Multiplex automated genome engineering or MAGE, can create hundreds or thousands of mutations in a few days at a cost of a few thousand dollars. Wang and Farren’s approach produced hundreds, even thousands of mutations simultaneously, resulting in billions of different strains.
by Ewen Callaway
If humans want to persuade microbes to produce vast quantities of fuels or pharmaceuticals, we may need to give evolution a helping hand. A new genome engineering machine that tweaks dozens of genes to create billions of unique strains in a few days does just that.
“This technique allows us to do some amount of rapid evolution,” says Harris Wang, a researcher at Harvard Medical School, who led the project along with colleagues Farren Isaacs and George Church.
“The general motivation behind what we’re trying to do is develop a set of techniques that will allow us to write into the genome of any organism with the same ease that we are able to read from the genome by DNA sequencing,” he adds.
Cheap and fast
Traditionally, genetic engineers tackle one gene at a time, systematically mutating its letters to achieve a particular effect, such as higher protein yield or stability. But since many commercially useful chemicals rely on networks of dozens of genes, it becomes difficult, bordering on impossible, to systematically mutate each gene in a complex pathway.
The American chemicals firm DuPont, for instance, spent nearly seven years and hundreds of millions of dollars to identify 20 genetic changes that optimise microbes to produce a chemical used as a commercial solvent called 1,3-propanediol, Isaacs and Wang say.
By contrast, the new approach, which is called multiplex automated genome engineering or MAGE, can create hundreds or thousands of mutations in a few days at a cost of a few thousand dollars.
To demonstrate MAGE, the researchers engineered Escherichia coli that churn out five times as much of a chemical called lycopene than their forbearers. Lycopene is an antioxidant abundant in tomatoes that is related to compounds used to fight cancer and malaria.
With at least 20 genes known to affect lycopene production, conventional genetic engineering techniques that re-write a gene or a part of gene at a time wouldn’t suffice.
In many cases, a mutation in one gene that stymies production can be offset by a mutation in another gene. Occasionally, these double mutants produce a chemical more efficiently than a strain with no changes.

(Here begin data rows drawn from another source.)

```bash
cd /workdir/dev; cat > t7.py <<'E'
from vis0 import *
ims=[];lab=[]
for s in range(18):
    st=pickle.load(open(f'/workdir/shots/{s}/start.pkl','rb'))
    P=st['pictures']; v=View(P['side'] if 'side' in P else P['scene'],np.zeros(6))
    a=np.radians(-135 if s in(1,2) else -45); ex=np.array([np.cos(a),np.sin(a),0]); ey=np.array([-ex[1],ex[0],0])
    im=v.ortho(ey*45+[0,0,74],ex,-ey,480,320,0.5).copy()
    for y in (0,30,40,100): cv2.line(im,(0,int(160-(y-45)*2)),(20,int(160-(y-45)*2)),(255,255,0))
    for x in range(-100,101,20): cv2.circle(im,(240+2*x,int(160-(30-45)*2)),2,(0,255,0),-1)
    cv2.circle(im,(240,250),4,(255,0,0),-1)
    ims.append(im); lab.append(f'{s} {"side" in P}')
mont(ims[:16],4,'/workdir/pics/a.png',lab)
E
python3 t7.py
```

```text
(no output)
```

But instead of trying to directly create double-mutants, Wang and Farren’s approach produced hundreds, even thousands of mutations simultaneously, resulting in billions of different strains. Because lycopene colours cells red, the researchers simply selected the brightest bacteria.
“There might be cells out there that may have these properties, but what we’re trying to do is accelerate this process to find the specific traits we’re interested in,” Wang says.
MAGE relies on the tendency of cells to incorporate little bits of laboratory made DNA into their dividing chromosomes. Researchers can customise those bits so they modify specific genes and even parts of genes.
This lets scientists exert as much or as little control over the mutations as they see fit. “A lot of times when you’re doing engineering, you have a very specific objective: ‘I need to make this change’,” Wang says. “For a lot of what we do in terms of genetic engineering, we don’t necessarily know the solution.”
Engineering vitamin-producing bacteria isn’t the only use for the new technique, Isaacs says. “It will immediately decrease the time it will take to improve the efficiency and production of virtually any compound that’s generated, right now, in E. coli and looking beyond into other types of organisms as well.”
The team is planning to adapt the technique to yeast soon, and plant and animal cells should also prove amenable to MAGE, they say.
Currently, the researchers are teaming up with biofuels and chemical manufacturers in hopes of creating blockbuster strains in the lab that could eventually be used on an industrial scale.
“I … look at this paper and think, that’s really cool and it’s a stepping stone,” says Andy Ellington, a biochemist at the University of Texas in Austin. By mapping out the myriad mutations that endow bacteria with useful traits, such as bio-fuel production, researchers will eventually learn to predict the effects of mutations and create their own custom strains.
“Gosh, when it becomes cheap to make E. coli from scratch, why won’t we do that,” Ellington says.